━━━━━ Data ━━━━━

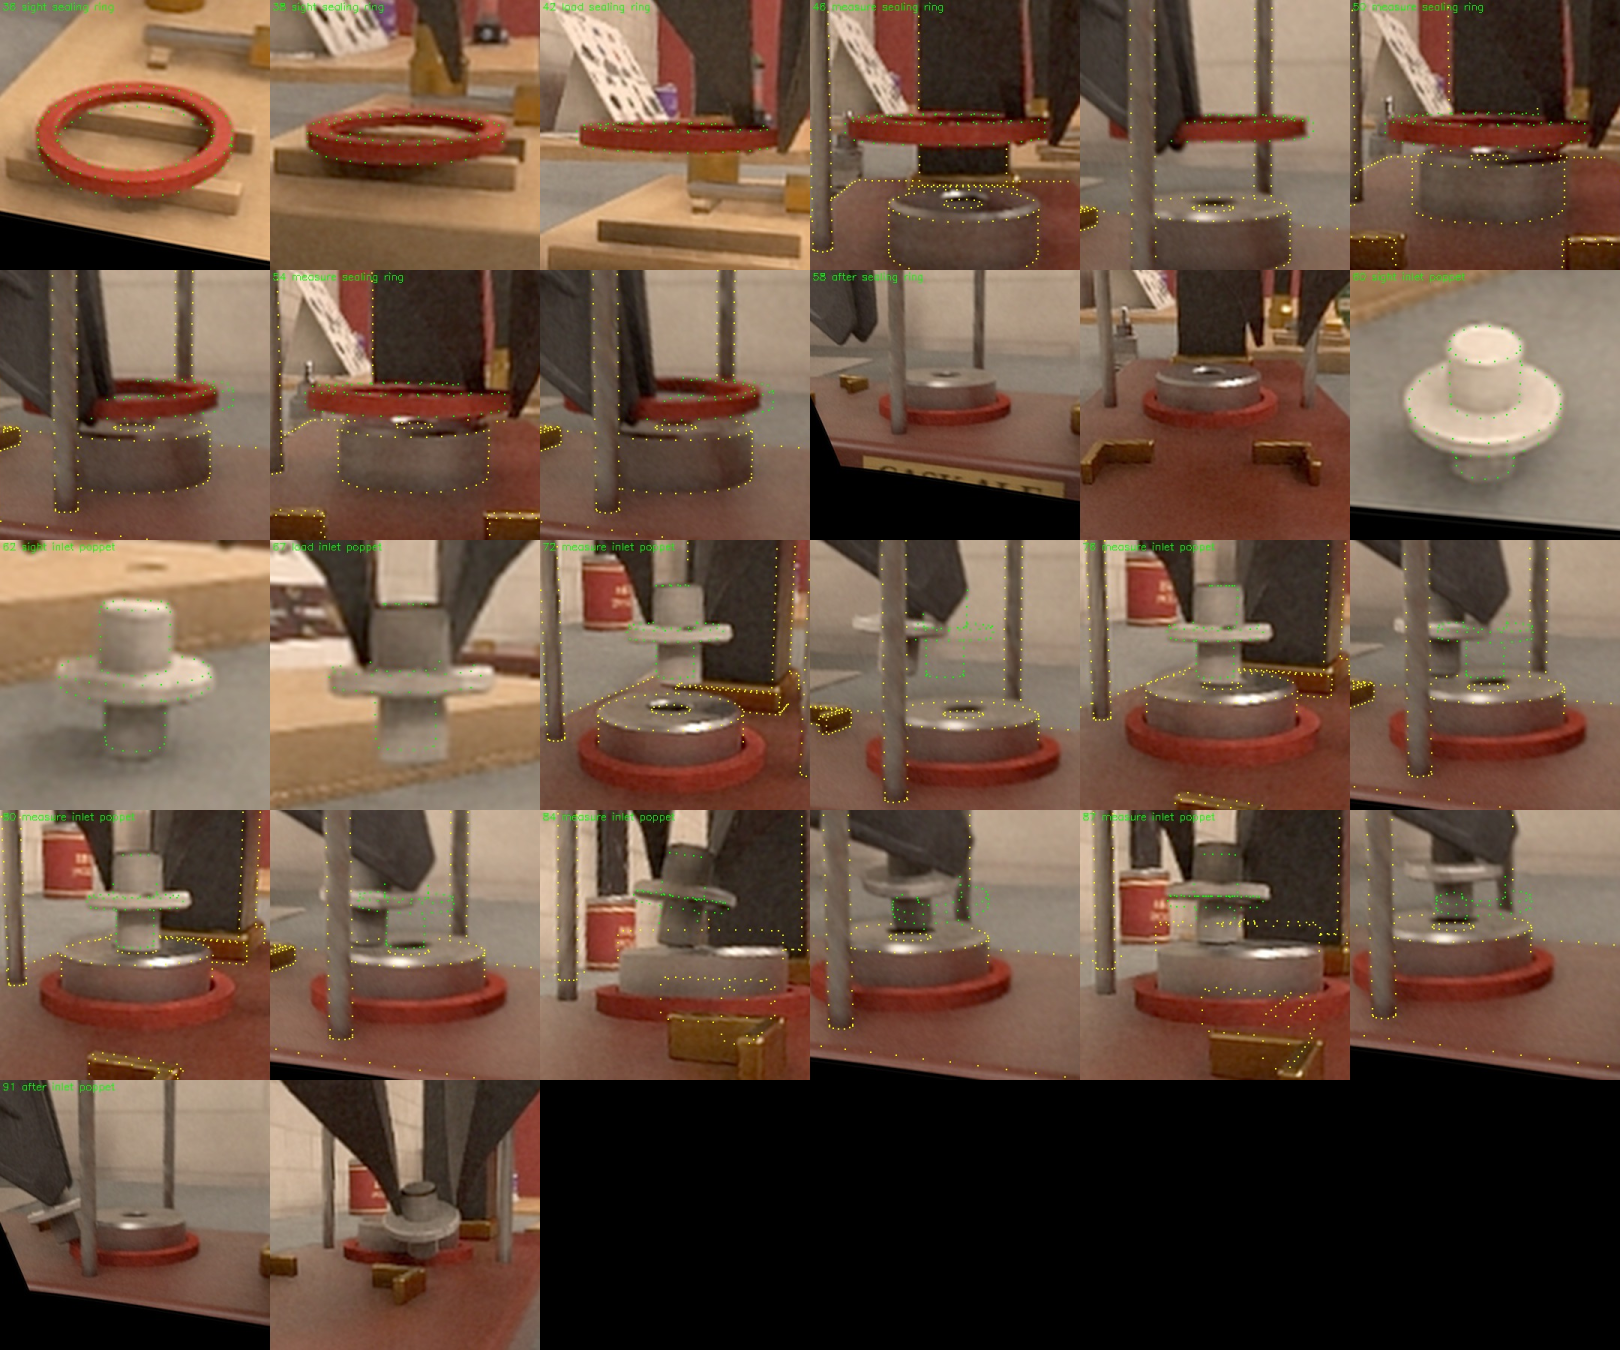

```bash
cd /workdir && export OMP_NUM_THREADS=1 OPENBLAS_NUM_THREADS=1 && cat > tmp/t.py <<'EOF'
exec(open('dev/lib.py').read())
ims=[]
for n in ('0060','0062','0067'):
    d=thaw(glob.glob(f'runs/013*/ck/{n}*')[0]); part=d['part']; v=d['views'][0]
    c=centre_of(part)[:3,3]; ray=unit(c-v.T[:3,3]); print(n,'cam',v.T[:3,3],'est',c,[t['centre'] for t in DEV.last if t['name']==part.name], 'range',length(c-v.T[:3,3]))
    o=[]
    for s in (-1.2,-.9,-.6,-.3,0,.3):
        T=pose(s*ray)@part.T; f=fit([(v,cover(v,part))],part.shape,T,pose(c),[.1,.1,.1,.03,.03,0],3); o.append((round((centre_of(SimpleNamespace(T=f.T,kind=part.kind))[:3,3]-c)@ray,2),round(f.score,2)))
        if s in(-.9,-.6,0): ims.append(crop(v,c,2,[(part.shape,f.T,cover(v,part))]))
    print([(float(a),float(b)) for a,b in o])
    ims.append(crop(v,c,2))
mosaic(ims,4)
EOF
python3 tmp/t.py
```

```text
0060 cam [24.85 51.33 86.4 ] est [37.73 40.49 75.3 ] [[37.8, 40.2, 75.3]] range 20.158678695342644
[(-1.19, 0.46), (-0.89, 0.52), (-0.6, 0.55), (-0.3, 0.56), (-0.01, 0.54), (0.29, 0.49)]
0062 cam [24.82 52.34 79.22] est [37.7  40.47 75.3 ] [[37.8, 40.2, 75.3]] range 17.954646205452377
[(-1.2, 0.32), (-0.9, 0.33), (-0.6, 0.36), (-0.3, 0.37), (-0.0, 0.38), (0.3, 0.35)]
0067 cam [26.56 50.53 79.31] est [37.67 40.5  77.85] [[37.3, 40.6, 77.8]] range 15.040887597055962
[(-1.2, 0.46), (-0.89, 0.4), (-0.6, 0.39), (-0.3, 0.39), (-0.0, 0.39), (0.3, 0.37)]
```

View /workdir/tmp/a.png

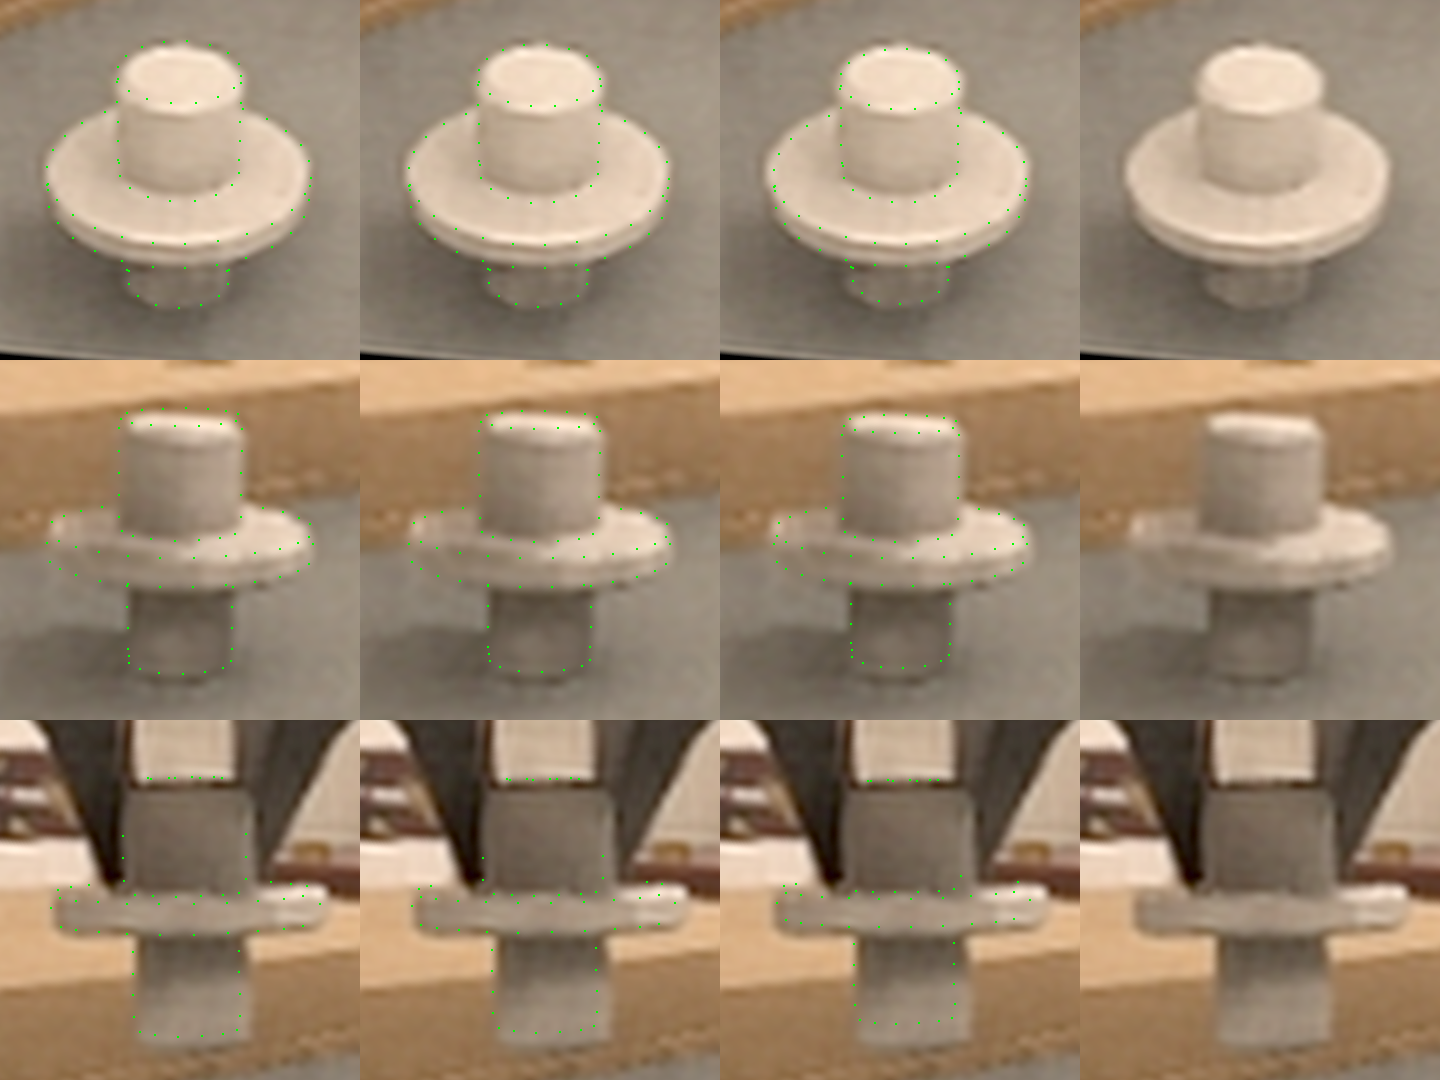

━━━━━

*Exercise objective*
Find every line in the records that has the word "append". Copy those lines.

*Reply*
        T=pose(s*ray)@part.T; f=fit([(v,cover(v,part))],part.shape,T,pose(c),[.1,.1,.1,.03,.03,0],3); o.append((round((centre_of(SimpleNamespace(T=f.T,kind=part.kind))[:3,3]-c)@ray,2),round(f.score,2)))
        if s in(-.9,-.6,0): ims.append(crop(v,c,2,[(part.shape,f.T,cover(v,part))]))
    ims.append(crop(v,c,2))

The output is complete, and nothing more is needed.